BioWorld International Correspondent

LONDON - ML Laboratories plc is buying pulmonary drug formulation specialist Quadrant Technologies Ltd. for £46.7 million (US$85 million) in cash and shares, and changing its name to Innovata plc to reflect the transformation the acquisition will bring.

Two months ago, ML Labs said it would close five business units and move its headquarters from Warrington to St. Albans. Now it has ditched that plan in favor of the Nottingham base of Quadrant, which boasts laboratories recently kitted out at the expense of its erstwhile owner, Elan Corp. plc, of Dublin, Ireland.

ML Labs' portfolio ranges from Adept, for the prevention of surgically induced adhesions, to clinical-stage cancer and gene therapy treatments. Now it intends to focus on pulmonary delivery of existing and novel compounds.

CEO Kieran Murphy told BioWorld International, "Obviously, you only get one shot at a significant restructuring like this. If you told me three to four months ago we could pull this off, I would have said you were dreaming. Now we are closing six sites and moving to one with state-of-the-art laboratories."

Moving to Nottingham rather than St. Albans will allow ML Labs to retain key research staff who would not have moved farther south.

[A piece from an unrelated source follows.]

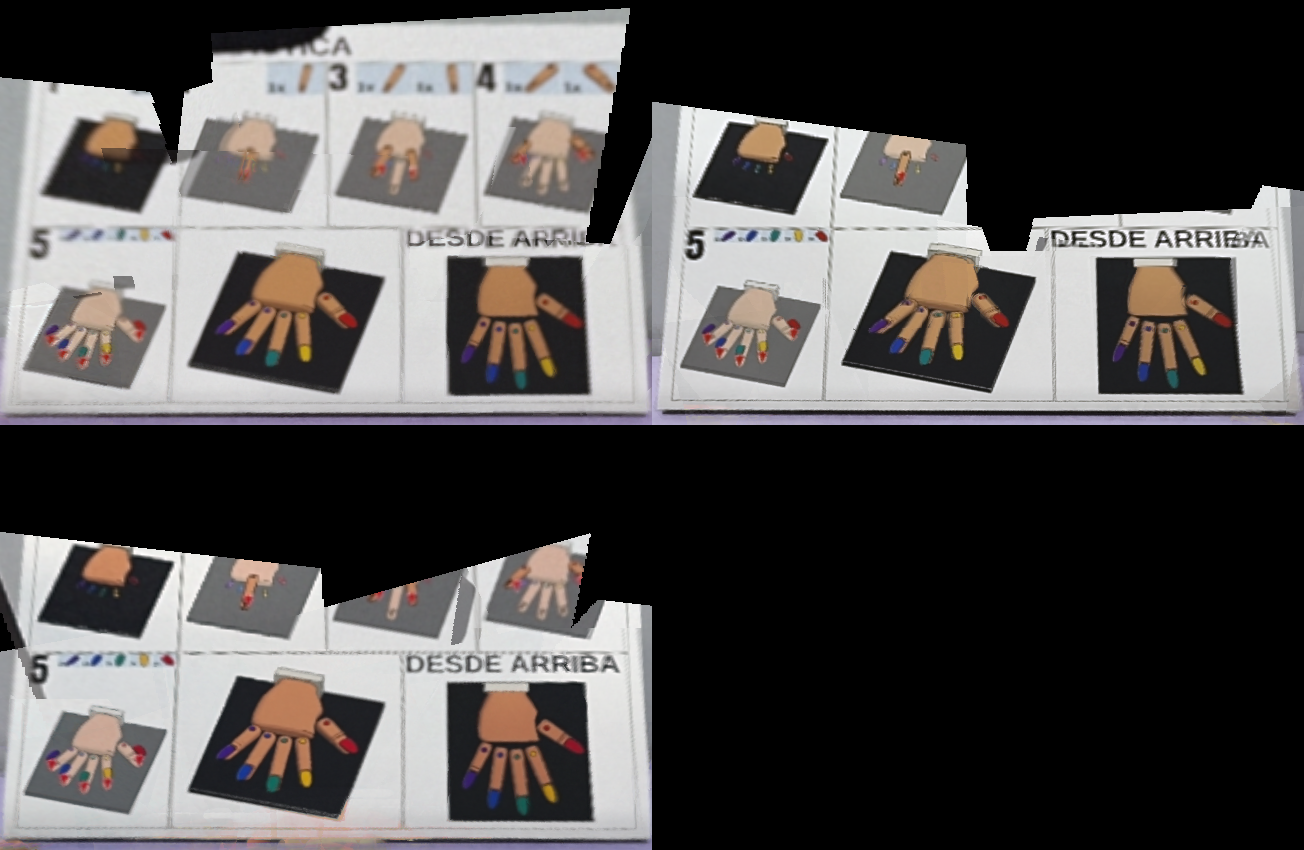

The acquisition, which is subject to shareholder approval, would be paid for with £19.5 million cash and the issue of 131.9 million new ML Labs shares at 20.625 pence per share. The cash will be raised by placing 91.6 million shares at 19 pence each, bringing in £23.7 million net.

At the same time, ML Labs will pay £1.85 million in cash and shares to take full control of its respiratory technologies subsidiary Innovate Biomed.

Those maneuvers are the culmination of a restructuring process set in motion in March after shareholder pressure prompted the replacement of then-CEO Stuart Sims by Murphy. At the end of April, ML Labs announced its intention to focus on pulmonary drug delivery.

"With the acquisition of Quadrant we now have an array of devices and formulation and stabilization technologies that will enable us to take a much more creative approach to this market," Murphy said.

While it will concentrate initially on asthma and chronic obstructive pulmonary disease treatments that are delivered traditionally by the pulmonary route, Innovata intends also to move into the administration of other small molecules and antibodies and proteins.

"We will spend [£6 million to £8 million] per annum on R&D, some of which will be devoted to collaborations [to deliver drugs for partners] and to deliver drugs coming off patent, and some on riskier projects with longer-term potential," Murphy said.

Quadrant was spun out of Cambridge University in 1996 to commercialize drug stabilization technology discovered by Bruce Roser. It is based on trehalose, a sugar used by desert plants and other organisms to replace water when they go into suspended animation at times of drought. The company floated on the London Stock Exchange, and subsequently was sold to Elan in 2000.

Roser fell out with Quadrant management and after devising new stabilization techniques that circumvent Quadrant's patents, set up a new company, Cambridge Biostability Ltd.

Raj Uppal, the finance director who steered Quadrant through its IPO, the sale to Elan and a subsequent management buyout, will be a nonexecutive director of Innovata.

Quadrant made £1.3 million profit on turnover of £5.7 million in 2004. Its most valuable asset is a royalty stream from Baxter Healthcare Corp. based on a license for Advate, a stabilized version of the blood product Factor VIII, for treating hemophilia A. It also has a license agreement with GlaxoSmithKline plc for vaccines and Bristol-Myers Squibb Co. for an inhaled formulation of insulin.

Murphy said the merged entity will be profitable when the transaction is complete, which is expected in October.